The negative operating margin of -1.92% indicates that the current scale of operations is insufficient to absorb fixed technology and overhead costs. This suggests that without a significant shift toward higher-margin SaaS revenue, the company may struggle to achieve consistent profitability in the near term.
According to 2022Q4 filings, the company's asset turnover of 1.09 and a DSO of 206 days reveal significant inefficiencies in converting insurance transactions into cash, highlighting the structural challenges of managing liquidity within a complex, multi-party intermediary ecosystem in the Chinese market.
The extended DSO suggests that CCGWW faces substantial delays in collecting commissions from insurance carriers, which places additional pressure on its already limited cash reserves. This working capital inefficiency warrants further investigation into the company's bargaining power relative to its upstream insurance partners.
Based on the 2022Q4 balance sheet, the company's negative equity position of $1.3 billion, contrasted against total assets of $712.5 million, indicates a precarious financial foundation that suggests the firm is highly vulnerable to any further deterioration in its core operating cash flow.

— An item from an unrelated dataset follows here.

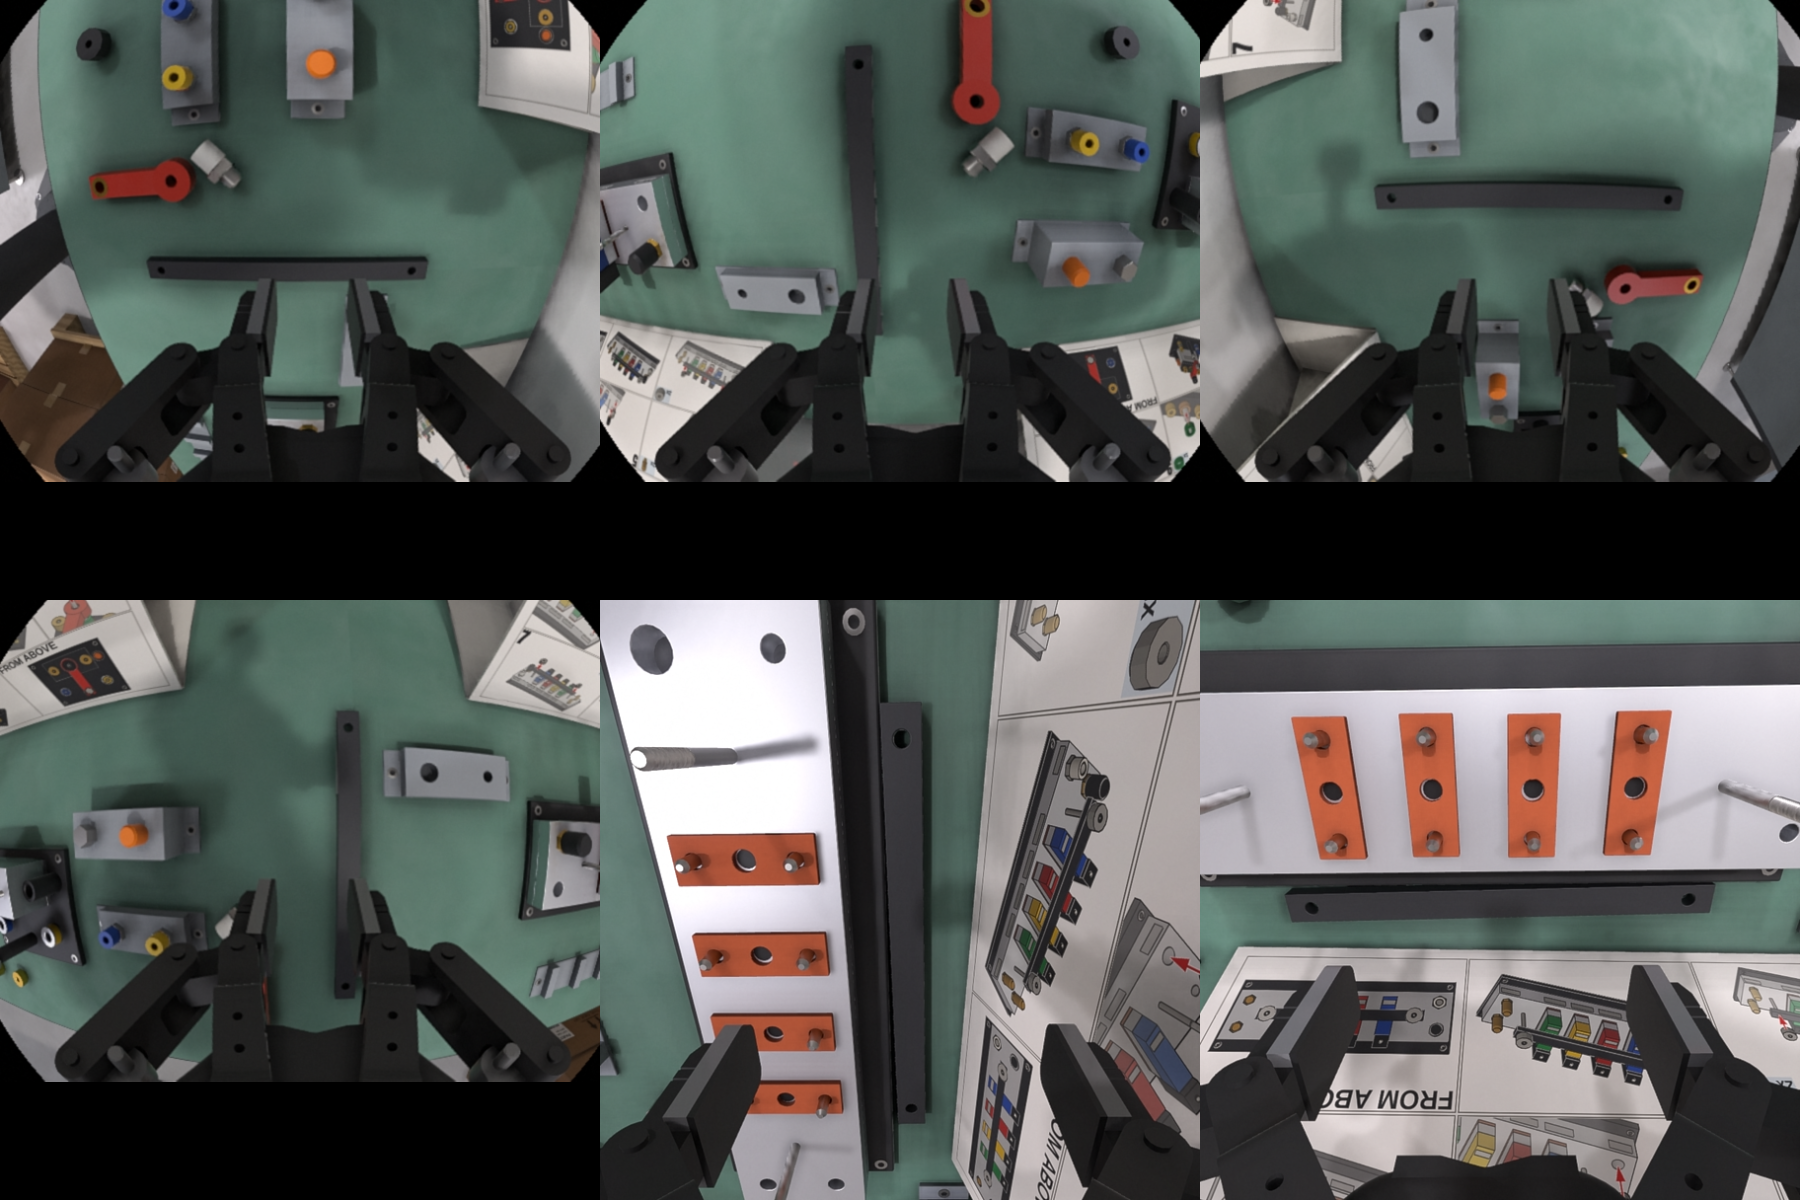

While the current ratio of 1.75 provides a superficial appearance of liquidity, the underlying insolvency risk is significant given the company's reliance on intangible goodwill and its inability to generate positive free cash flow. Investors should monitor the company's cash burn rate closely to assess the likelihood of future dilutive financing.
As indicated by the company's financial profile, the market's tendency to apply standard software-as-a-service valuation multiples to CCGWW's $3.47 billion in gross revenue obscures the reality that the vast majority of this figure represents low-margin pass-through transaction volume rather than high-margin, recurring software subscription income.
Analysts should prioritize net commission income over gross revenue to avoid overestimating the company's economic value. Treating this business as a pure-play SaaS entity ignores the structural reality of its brokerage-heavy cost base and the regulatory risks inherent in its primary revenue stream.